Enjoy the fourth story from Sadie Drury, General Manager at North Slope Management in the Walla Walla Valley.
Pruning: Mid-January through April 1st when the chance of very cold weather has passed. If winter damage occurs the upper most buds are damaged first in a cold event, which is why we don’t prune during the coldest part of winter. We also start pruning at the highest elevations first and then move to lower elevations, saving the most sensitive varietals, such as merlot, until the very last in order to prevent winter and frost damage.
Bud Break: Early-to-mid April. This is the start of the growing season. We may have to run frost machines for the first 4-6 weeks of the growing season on cold nights to protect the new shoots. We begin to spray just prior to bud break and will continue to spray for mildew preventively every 2-3 weeks until early July. We will mix micronutrient fertilizers in these sprays for the vines to take up through the leaves. We often start irrigating around bud break. We will also apply some liquid macronutrient fertilizers around this time so the vines will have everything it needs to start the year off right.
Suckering and shoot thinning: Bud-Break to bloom. During this time we will remove shoots on the vine we won’t need for the year. When we remove shoots from the trunk of the vine it’s called suckering. We focus on keeping shoots with good positioning for future years.
Wire Adjusting: We move wires as the canopy grows throughout the season. Wire moving timing is critical in order to prevent the shoots from being tipped during a strong wind while the shoots are still growing.
Bloom: Early June. There is usually 100 days from bloom to harvest in Merlot and some white varieties. Cabernet Sauvignon is 120 days from bloom to harvest. During bloom, we try not to do canopy work or move wires in order to encourage good fruit set. Too much heat, too much rain, or too much wind are all things that can cause poor fruit set.
Fruit Set: 5-10 days post-bloom. This is the time when we first see the berries.
Deficit irrigation: Just after fruit set until the clusters begin to change colors we use less water in order to encourage the vines to stop growing taller and keep berry size small. This is called deficit irrigation. If the vines keep growing and berry size is large, it can cause poor fruit quality. However, it is critical during this time not to over stress the vines, which can lead to harsh tannin development and cause leaves to fall off and over expose the clusters to sunlight.

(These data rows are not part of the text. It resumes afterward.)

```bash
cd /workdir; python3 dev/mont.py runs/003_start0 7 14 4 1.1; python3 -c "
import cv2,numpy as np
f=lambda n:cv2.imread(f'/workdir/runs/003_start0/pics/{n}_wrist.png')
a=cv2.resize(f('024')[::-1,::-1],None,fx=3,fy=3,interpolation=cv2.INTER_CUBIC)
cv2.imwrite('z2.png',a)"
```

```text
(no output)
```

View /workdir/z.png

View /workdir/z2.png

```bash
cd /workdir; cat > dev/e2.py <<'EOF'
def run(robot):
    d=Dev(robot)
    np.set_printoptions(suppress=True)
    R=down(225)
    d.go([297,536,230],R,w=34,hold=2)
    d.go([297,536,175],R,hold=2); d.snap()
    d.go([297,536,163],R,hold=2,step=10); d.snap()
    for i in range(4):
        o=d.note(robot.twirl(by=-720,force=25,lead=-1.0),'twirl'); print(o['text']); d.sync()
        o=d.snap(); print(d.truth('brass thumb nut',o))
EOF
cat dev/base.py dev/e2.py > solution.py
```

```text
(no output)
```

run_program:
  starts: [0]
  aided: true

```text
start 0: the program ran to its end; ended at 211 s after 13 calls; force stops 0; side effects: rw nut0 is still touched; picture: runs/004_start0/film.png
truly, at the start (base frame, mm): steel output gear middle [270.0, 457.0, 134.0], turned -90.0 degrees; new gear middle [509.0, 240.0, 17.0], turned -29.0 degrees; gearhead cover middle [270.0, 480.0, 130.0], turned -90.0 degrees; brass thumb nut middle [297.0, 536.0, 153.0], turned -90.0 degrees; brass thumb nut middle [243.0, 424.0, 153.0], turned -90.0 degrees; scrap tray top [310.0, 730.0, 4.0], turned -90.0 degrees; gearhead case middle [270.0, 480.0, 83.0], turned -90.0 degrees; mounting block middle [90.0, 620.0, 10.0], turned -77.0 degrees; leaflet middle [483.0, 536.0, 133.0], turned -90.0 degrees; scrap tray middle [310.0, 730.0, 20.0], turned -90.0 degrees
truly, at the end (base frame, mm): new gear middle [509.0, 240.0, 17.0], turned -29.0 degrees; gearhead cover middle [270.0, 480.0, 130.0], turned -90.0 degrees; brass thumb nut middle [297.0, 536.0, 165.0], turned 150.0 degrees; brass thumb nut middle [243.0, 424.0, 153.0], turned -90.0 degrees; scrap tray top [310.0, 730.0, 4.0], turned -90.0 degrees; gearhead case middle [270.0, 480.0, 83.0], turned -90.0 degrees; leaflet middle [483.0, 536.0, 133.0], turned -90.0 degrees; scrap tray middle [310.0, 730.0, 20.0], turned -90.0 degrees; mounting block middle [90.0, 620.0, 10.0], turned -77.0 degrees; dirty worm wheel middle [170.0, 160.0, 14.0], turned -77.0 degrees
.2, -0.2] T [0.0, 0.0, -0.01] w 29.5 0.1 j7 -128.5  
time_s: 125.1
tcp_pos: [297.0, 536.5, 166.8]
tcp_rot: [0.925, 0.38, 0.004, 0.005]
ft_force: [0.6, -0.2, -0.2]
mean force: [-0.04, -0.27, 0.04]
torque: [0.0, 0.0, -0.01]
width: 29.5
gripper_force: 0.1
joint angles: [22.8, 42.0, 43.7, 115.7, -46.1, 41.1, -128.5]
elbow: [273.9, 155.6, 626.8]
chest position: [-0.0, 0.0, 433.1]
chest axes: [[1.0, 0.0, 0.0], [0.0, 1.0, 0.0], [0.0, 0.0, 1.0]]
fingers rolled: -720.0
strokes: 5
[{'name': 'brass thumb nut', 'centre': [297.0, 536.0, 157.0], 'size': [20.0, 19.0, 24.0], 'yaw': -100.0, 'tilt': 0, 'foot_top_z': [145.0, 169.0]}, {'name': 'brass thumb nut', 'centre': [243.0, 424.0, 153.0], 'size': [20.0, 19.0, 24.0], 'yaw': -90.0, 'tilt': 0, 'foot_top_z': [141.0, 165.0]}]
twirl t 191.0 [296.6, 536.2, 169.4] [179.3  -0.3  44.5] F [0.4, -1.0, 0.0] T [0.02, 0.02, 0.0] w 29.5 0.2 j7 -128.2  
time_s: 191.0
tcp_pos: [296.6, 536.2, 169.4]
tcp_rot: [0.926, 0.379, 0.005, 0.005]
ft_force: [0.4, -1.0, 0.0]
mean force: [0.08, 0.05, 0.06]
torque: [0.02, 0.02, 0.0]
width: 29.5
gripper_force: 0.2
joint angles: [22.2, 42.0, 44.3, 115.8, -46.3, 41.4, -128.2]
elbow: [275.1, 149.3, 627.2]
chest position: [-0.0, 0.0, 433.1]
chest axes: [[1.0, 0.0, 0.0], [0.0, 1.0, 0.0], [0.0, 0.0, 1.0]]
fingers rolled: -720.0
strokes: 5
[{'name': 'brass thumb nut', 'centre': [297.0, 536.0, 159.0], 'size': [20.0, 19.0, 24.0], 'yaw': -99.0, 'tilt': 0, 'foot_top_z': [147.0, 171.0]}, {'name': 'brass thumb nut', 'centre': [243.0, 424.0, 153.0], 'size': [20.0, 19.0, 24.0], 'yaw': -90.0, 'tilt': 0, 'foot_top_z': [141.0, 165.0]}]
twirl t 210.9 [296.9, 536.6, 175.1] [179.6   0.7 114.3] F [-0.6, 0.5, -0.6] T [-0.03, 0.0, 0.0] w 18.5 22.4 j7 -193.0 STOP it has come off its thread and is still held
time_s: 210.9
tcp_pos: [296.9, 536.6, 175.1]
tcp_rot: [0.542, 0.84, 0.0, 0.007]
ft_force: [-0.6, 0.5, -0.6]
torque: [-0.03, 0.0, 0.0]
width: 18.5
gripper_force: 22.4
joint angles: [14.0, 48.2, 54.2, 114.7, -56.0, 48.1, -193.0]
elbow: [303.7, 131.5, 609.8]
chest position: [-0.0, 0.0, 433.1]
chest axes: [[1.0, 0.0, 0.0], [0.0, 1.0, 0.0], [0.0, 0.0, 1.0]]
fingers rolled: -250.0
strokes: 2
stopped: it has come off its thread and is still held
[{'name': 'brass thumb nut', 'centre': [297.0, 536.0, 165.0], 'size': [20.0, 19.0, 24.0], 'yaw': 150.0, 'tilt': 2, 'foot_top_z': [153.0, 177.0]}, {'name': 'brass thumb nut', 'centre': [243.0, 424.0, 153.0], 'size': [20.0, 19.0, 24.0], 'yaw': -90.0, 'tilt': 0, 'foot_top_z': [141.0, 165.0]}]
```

Leaf and Lateral Removal: Just after fruit set we start removing leaves on the morning side of the vine to allow sunlight into the canopy and onto the clusters. We also remove secondary shoots called laterals. How many leaves we remove depends on the varietal and row orientation. By opening up the canopy right after bloom we expose the clusters to sunlight making them less susceptible to sun burn and reducing flavors that may taste vegetal. We leaf-pull in the cultivars that can have more veggie flavors first, such as Cabernet Sauvignon and Cabernet Franc. Some cultivars can be pulled later, like Syrah, or not at all, like Sangiovese because they don’t develop as many veggies flavors and are susceptible to sunburn and harsh tannins when exposed to excess sunlight.
Lag phase: 30 days post bloom. This is the time when the seed hardens and develops inside the berry. We will begin crop estimates at this time, both weighing the clusters because we anticipate them to double in size, and counting berries to use historical berry weight to anticipate what the harvest cluster weight will be.
Veraison: 60 days post-bloom. This is when the berries begin to change color. By veraison we are complete with leaf removal.
Fruit thinning: shortly after veraison begins we thin fruit to improve quality. We will remove clusters that are lagging behind in color development and adjust the total amount of clusters on the vine so the plant doesn’t have to attempt to ripen more clusters than the canopy should support. By doing this we get even ripening and a better balanced crop to make the best wine possible. We apply bird netting to prevent bird and deer damage as soon as we are done dropping fruit.
Harvest: Early September – Late October.
Post-Harvest Activities: When harvest ends, we have a handful of jobs to be the vineyard “to bed.” We remove the bird netting, apply compost, hill around the base of the vines, and burry canes at lower elevations where we may see winter damage. We will give the vineyard one last irrigation set in order to fill the profile and prevent winter root damage since wet soil insulates the vines better. We usually finish these activities around Thanksgiving.